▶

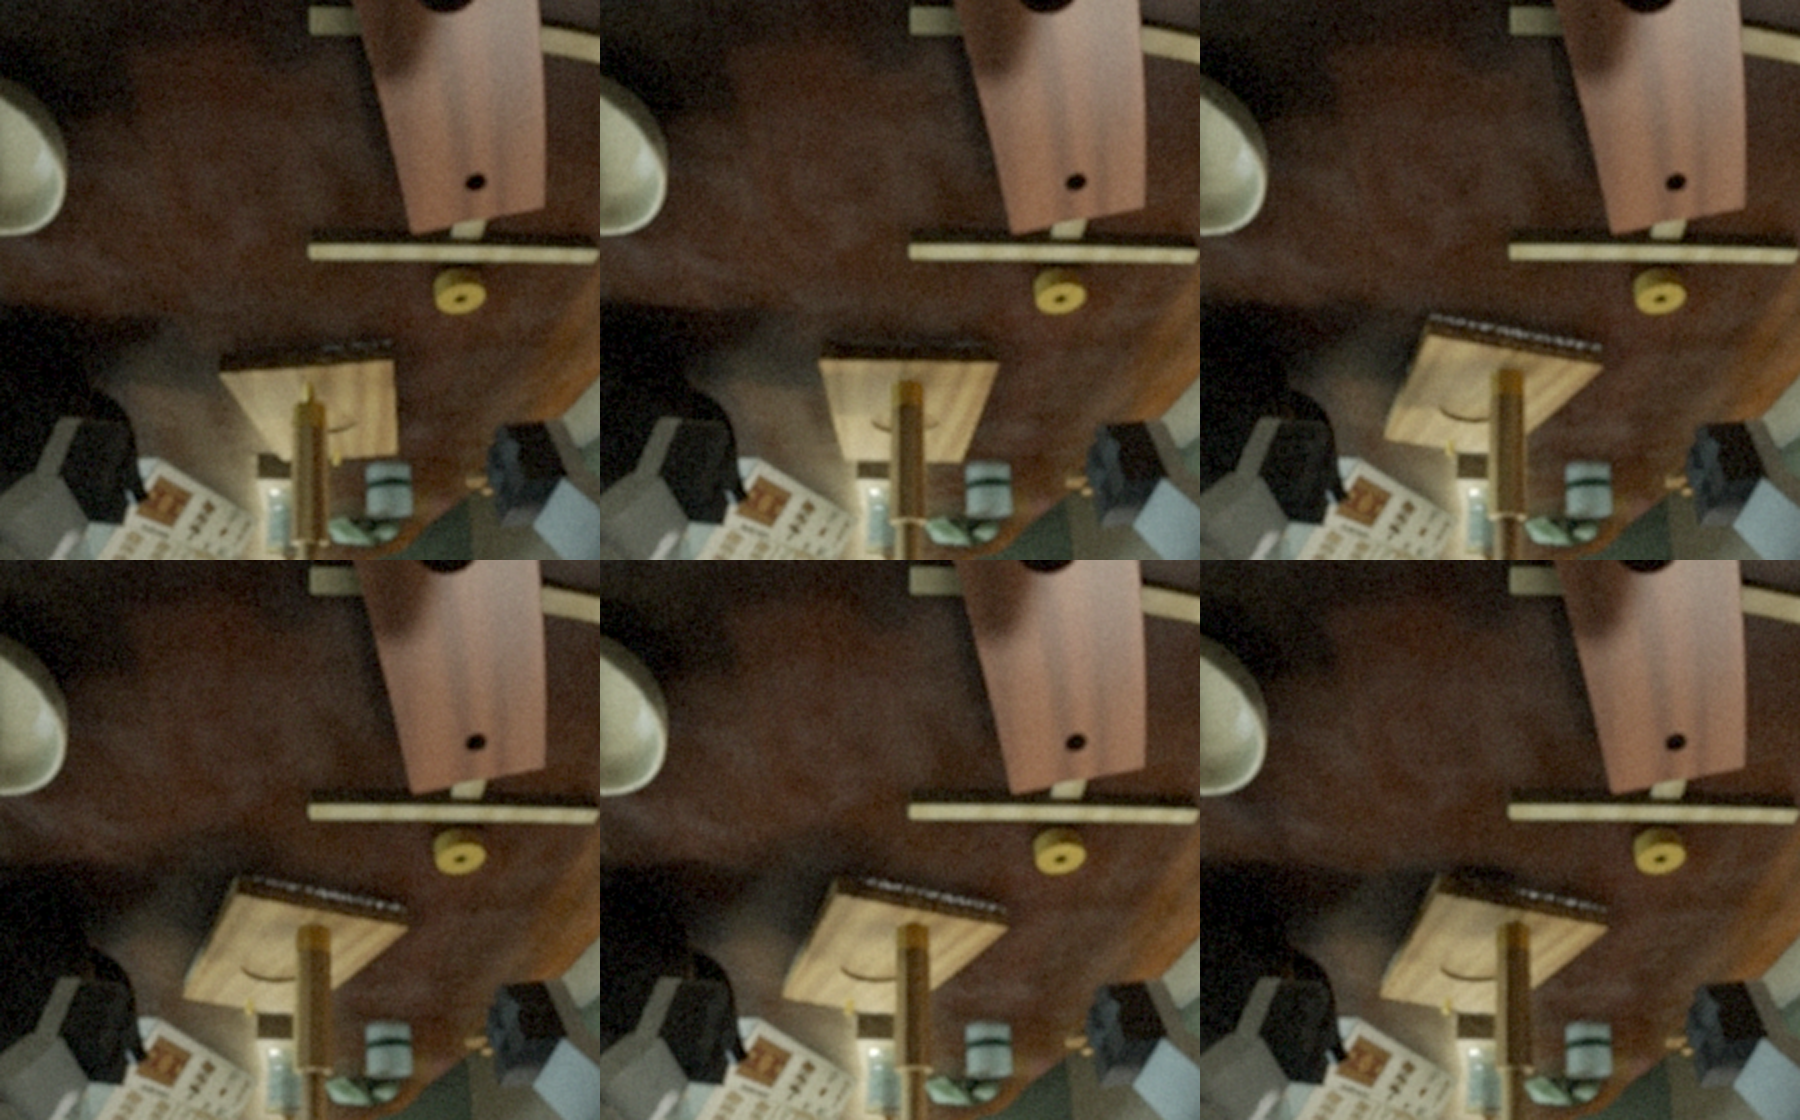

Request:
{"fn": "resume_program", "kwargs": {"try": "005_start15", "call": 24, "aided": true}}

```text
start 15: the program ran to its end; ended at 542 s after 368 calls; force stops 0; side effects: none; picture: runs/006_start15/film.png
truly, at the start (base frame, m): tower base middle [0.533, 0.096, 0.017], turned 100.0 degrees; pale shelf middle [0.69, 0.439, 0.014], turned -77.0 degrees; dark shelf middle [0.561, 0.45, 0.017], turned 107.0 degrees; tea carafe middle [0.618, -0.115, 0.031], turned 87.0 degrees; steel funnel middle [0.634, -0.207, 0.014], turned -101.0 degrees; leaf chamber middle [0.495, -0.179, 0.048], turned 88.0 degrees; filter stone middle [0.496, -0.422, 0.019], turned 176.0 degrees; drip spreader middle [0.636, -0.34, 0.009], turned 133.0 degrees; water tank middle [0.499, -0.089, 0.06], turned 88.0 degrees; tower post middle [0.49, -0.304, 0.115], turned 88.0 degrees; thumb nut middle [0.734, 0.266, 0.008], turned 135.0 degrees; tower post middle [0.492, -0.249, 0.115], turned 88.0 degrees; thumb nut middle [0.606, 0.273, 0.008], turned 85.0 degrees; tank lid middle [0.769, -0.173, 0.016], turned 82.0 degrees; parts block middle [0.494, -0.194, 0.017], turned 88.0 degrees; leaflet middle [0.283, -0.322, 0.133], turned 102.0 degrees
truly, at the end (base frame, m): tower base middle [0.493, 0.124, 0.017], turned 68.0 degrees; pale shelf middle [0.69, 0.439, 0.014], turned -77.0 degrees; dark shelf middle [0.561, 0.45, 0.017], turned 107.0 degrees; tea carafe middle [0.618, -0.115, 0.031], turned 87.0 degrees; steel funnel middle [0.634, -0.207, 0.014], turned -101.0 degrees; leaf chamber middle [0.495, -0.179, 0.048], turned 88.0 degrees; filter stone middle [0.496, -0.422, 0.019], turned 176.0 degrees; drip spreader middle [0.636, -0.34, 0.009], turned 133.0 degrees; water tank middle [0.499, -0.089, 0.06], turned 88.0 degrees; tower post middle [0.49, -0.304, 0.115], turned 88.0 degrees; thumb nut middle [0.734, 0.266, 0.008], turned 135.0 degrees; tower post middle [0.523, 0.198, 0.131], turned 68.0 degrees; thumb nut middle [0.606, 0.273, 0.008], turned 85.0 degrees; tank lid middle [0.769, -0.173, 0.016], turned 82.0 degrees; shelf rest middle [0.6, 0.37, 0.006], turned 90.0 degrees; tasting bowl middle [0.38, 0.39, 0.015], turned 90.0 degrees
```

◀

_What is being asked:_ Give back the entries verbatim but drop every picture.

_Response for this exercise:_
Request:
{"fn": "resume_program", "kwargs": {"try": "005_start15", "call": 24, "aided": true}}

```text
start 15: the program ran to its end; ended at 542 s after 368 calls; force stops 0; side effects: none; picture: runs/006_start15/film.png
truly, at the start (base frame, m): tower base middle [0.533, 0.096, 0.017], turned 100.0 degrees; pale shelf middle [0.69, 0.439, 0.014], turned -77.0 degrees; dark shelf middle [0.561, 0.45, 0.017], turned 107.0 degrees; tea carafe middle [0.618, -0.115, 0.031], turned 87.0 degrees; steel funnel middle [0.634, -0.207, 0.014], turned -101.0 degrees; leaf chamber middle [0.495, -0.179, 0.048], turned 88.0 degrees; filter stone middle [0.496, -0.422, 0.019], turned 176.0 degrees; drip spreader middle [0.636, -0.34, 0.009], turned 133.0 degrees; water tank middle [0.499, -0.089, 0.06], turned 88.0 degrees; tower post middle [0.49, -0.304, 0.115], turned 88.0 degrees; thumb nut middle [0.734, 0.266, 0.008], turned 135.0 degrees; tower post middle [0.492, -0.249, 0.115], turned 88.0 degrees; thumb nut middle [0.606, 0.273, 0.008], turned 85.0 degrees; tank lid middle [0.769, -0.173, 0.016], turned 82.0 degrees; parts block middle [0.494, -0.194, 0.017], turned 88.0 degrees; leaflet middle [0.283, -0.322, 0.133], turned 102.0 degrees
truly, at the end (base frame, m): tower base middle [0.493, 0.124, 0.017], turned 68.0 degrees; pale shelf middle [0.69, 0.439, 0.014], turned -77.0 degrees; dark shelf middle [0.561, 0.45, 0.017], turned 107.0 degrees; tea carafe middle [0.618, -0.115, 0.031], turned 87.0 degrees; steel funnel middle [0.634, -0.207, 0.014], turned -101.0 degrees; leaf chamber middle [0.495, -0.179, 0.048], turned 88.0 degrees; filter stone middle [0.496, -0.422, 0.019], turned 176.0 degrees; drip spreader middle [0.636, -0.34, 0.009], turned 133.0 degrees; water tank middle [0.499, -0.089, 0.06], turned 88.0 degrees; tower post middle [0.49, -0.304, 0.115], turned 88.0 degrees; thumb nut middle [0.734, 0.266, 0.008], turned 135.0 degrees; tower post middle [0.523, 0.198, 0.131], turned 68.0 degrees; thumb nut middle [0.606, 0.273, 0.008], turned 85.0 degrees; tank lid middle [0.769, -0.173, 0.016], turned 82.0 degrees; shelf rest middle [0.6, 0.37, 0.006], turned 90.0 degrees; tasting bowl middle [0.38, 0.39, 0.015], turned 90.0 degrees
```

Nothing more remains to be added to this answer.